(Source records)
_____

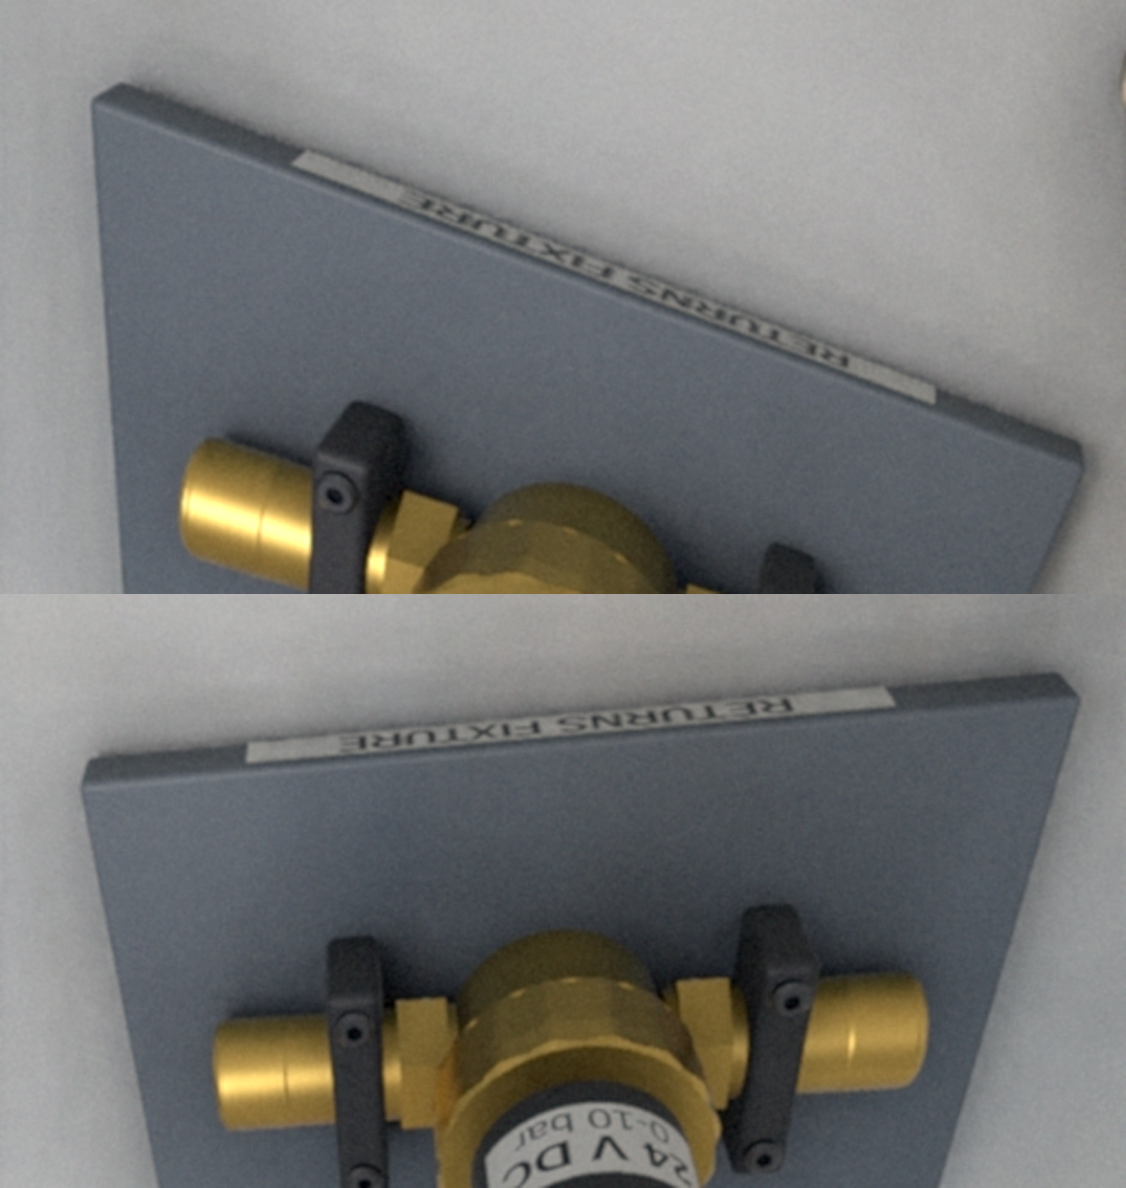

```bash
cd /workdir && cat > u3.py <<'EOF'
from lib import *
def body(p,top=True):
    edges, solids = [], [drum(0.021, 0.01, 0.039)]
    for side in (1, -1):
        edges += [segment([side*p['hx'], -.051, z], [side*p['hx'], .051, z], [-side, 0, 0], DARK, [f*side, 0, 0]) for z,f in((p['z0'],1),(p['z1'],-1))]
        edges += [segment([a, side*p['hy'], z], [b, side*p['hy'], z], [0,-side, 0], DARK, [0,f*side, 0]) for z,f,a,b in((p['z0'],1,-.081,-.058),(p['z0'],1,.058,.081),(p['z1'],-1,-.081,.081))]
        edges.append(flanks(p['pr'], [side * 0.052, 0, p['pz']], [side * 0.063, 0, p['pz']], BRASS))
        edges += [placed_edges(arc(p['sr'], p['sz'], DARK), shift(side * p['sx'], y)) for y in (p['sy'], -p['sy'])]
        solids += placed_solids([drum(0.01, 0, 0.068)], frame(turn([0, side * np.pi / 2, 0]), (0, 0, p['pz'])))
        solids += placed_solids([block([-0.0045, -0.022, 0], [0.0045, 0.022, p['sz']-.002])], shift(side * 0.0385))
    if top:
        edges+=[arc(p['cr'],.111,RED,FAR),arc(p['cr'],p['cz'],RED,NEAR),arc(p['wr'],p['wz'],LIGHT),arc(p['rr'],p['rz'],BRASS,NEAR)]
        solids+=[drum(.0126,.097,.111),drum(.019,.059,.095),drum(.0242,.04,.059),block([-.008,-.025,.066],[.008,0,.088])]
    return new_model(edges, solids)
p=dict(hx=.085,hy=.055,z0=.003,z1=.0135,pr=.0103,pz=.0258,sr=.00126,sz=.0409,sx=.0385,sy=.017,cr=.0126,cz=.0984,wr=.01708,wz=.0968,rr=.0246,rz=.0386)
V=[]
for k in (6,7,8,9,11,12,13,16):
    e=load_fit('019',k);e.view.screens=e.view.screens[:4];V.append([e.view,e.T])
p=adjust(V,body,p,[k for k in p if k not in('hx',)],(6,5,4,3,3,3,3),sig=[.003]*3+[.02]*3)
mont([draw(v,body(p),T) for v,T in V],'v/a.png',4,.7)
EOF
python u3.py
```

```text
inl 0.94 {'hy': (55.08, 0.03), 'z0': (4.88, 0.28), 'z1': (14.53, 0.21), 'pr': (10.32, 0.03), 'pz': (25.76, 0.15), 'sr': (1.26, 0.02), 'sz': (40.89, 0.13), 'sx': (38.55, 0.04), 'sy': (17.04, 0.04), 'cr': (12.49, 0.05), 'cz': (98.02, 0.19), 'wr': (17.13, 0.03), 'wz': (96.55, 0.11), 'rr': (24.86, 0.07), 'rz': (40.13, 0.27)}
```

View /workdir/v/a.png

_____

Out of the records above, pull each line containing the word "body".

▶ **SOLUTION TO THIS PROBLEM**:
def body(p,top=True):
p=adjust(V,body,p,[k for k in p if k not in('hx',)],(6,5,4,3,3,3,3),sig=[.003]*3+[.02]*3)
mont([draw(v,body(p),T) for v,T in V],'v/a.png',4,.7)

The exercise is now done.